C/ de la Indústria, 182, 08912 Badalona, Barcelona
📞933 87 42 30
El Bar Vélez Rubio es solo para personas entendidas. No esperes lujos ni avances del siglo XXI, está anclado en los 70.
Fuimos a probar los callos picantes. Son picantes de verdad. Pedro, el propietario, nos explica que usa Chile Habanero, Chile Africano y Guindilla Riojana.
Vinimos un sábado con Gutixoc y Simbad&74 de Foro Harley, pero casualmente estaba cerrado por ser fiestas navideñas, así que hoy vengo solo de exploración.
Lo primero que impacta es que al pedir los callos, todo el bar se revoluciona. De repente te indican donde está la farmacia más cercana.
Pedro ya avisa que son muy picantes y que solo son para entendidos.
Le explicamos que venimos recomendados por los callos. Sigue el rumor en el bar, alguien quiere morir.
Nos prepara una mesa ya que el bar es pequeño y está muy concurrido. La parroquia es fija, la mayoría y son jubilados con sus costumbres.
Seguimos con nuestro plan, aunque tiene platos de todo tipo, huevos con jamón, morcilla, carne en salsa, habas a la catalana y algún jamón de los buenos, otro día iremos a probarlo. Hoy queríamos centrarnos en los callos de cordero.Aunquenos sirvieron de previa un plato de buen lomo embuchado. Pedimos para beber vino de Gandesa con gaseosa.

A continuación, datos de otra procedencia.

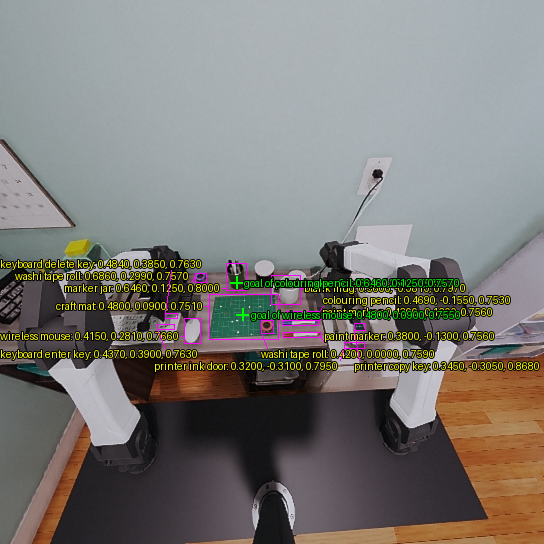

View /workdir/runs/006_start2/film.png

Los callos son de tamaño adecuado, bien cocidos, finos y con mucho sabor. El picante empieza suave y va subiendo. No es pesado y no te hace llorar. Conforme vamos comiendo nos damos cuenta que la gaseosa no la vamos a tocar, entre el buen vino y el picante, sería un despropósito. De repente las terminaciones nerviosas se van desensibilizando y entramos en trance. La capsaicina está haciendo estragos en los neurotransmisores.
La conversación es amena, todo el bar está pendiente del tío que se quiere suicidar a callos picantes.
Conseguimos acabar los callos pero sin rebañar el plato. No queremos tentar a la suerte.
Poco a poco el bar se va vaciando, ya no hay espectáculo. No quedan callos y nadie ha llamado al 112.
Le pregunto a Pedro para reservar y venir con unos amigos un sábado, voy a traer a Toxic, Toxtli de HD Barcelona Group y a los demás Callos Hunters, Amador seguro que lo aprecia y puntúa bien. A Toxic le dejaremos el momento de sacar la cartera que sabemos que le gusta.
Me pasa el contacto de WhatsApp para organizarlo bien ya que tiene sus parroquianos fijos.
Para rematar el almuerzo, un café y un chupito de orujo. Todo 7€.
A este bar no se le puede calificar en motos, hay que calificarlo en habaneros y solo puedo decir que es para entendidos.
Hay que ir y probar. El mejor día es el lunes, por afluencia, los sábados estará lleno pero a partir de las 9.30h se despeja un poco.
Lo recomendable es pedir unos callos para compartir y cada uno un plato de su preferencia. Así nadie muere y todos sufren un poco.
Sin problema para aparcar la motocicleta. Tiene varios aparcamientos de moto cerca y delante hay una plaza con sitio de sobras.
No esperes lujos ni comodidades, es un regreso al pasado en toda regla. Los domingos cierra por descanso.
Si no te gusta el picante, no pidas callos!!!
Es como el reto de los Surströmings, atrévete!!!
También repetimos pero esta vez fuimos con Pablo y estuvo de lujo. Al igual que los callos. Gracias Pablo!